This blog has previously been published in the Danish magazine “Monday Morning”.
I have always thought that there are limits to what public sector managers can learn from their private sector colleagues, but after reading the new biography of the late Steve Jobs, Apple’s founder and CEO, I have come to think differently.
In mid-September, I had the unusual experience of seeing a roomful of French central administration department heads being taught innovation by an American computer company. The occasion was a summit meeting on public innovation held by “Bercy”, as the French Ministry of Finance is popularly known. In that context, an Apple European director was invited to talk about the secret behind the California firm’s incredible ability to constantly innovate.
Think about it: The French central administration elite deigning to hear about the experiences of a private American company? The financial crisis must really be hurting the French public sector!
Nonetheless, the assembled appeared to listen attentively to the presentation. At one point the Apple director emphasised the company’s ambition that every new product be “magical and transformative”. In other words, customers must have a totally exceptional impression of what Apple does for them. During the ensuing plenary discussion among the French managers, the man next to me (a British consultant, the only other foreign participant) leaned forward and pointedly said: “Imagine if your services, too, were perceived that way: magical and transformative”.
The room fell silent. One could sense the managers’ pondering. Magical and transformative social assistance? Magical and transformative foreign service? Magical and transformative postal service?
And yet… Well, why not? It’s one thing if a teenager is willing to spend a month’s paper route money on an iPad 2 because it is so delicious (in Apple terminology) that one wants to lick it, but whether it should be magical and transformative to be treated at hospital, go to elementary school or be helped by the job centre is another matter. After all, our public institutions are responsible for a range of more fundamental and at times vital functions. Why isn’t the ambition so high as to make it a transformative experience to be in contact with the institutions that literally matter so much in our lives?

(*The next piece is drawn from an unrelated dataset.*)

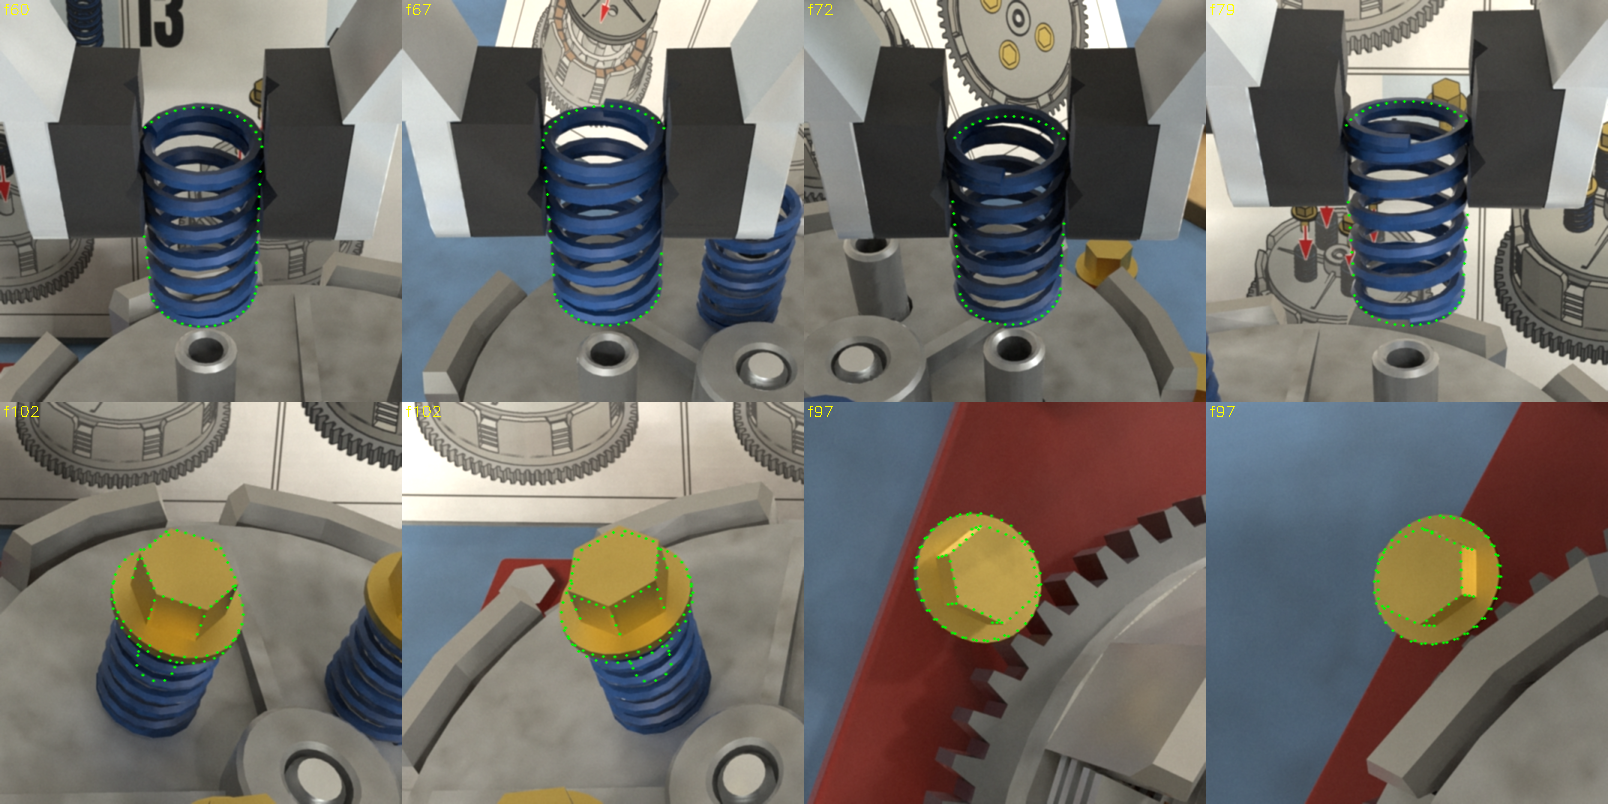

Apple’s founder, Steve Jobs, died shortly after the French conference, and shortly thereafter came Walter Isaacson’s biography of the man. I read it as soon as I could get hold of a copy, with a hidden personal agenda: Would there be other insights from his life or from Apple that could teach us something about innovation in the public sector? There were. Let me give three examples:
First of all, Steve Jobs always put himself in the customer’s place. He was never satisfied with what Apple’s hoards of engineers, designers and developers suggested. There was always something that could be done better to create a better user experience. Luckily, Steve Jobs was in many ways an archetype of the company’s target group: a culturally radical music lover. He insisted that computers and technology should be understandable and usable by ordinary people in everyday situations. That is why he was the first to commercialise the graphical user interface that we today take for a given in all computers, but which Apple still does best. And that is why he insisted that the company’s latest transformative technology, the iPad, should not have a pointer. The most intuitive thing is obviously to use our fingers to navigate the screen.
Secondly, the visionary Jobs made Apple employees tremendously proud of their work. One of his best-known sayings came when, at a company retreat, he invited his staff to join him in “making a dent in the universe”. Not a small ambition, yet one that you could say has been realised by what is today the world’s most valuable company, whose products are found in the hands of millions of people the world over. How many public sector managers have such an ambition?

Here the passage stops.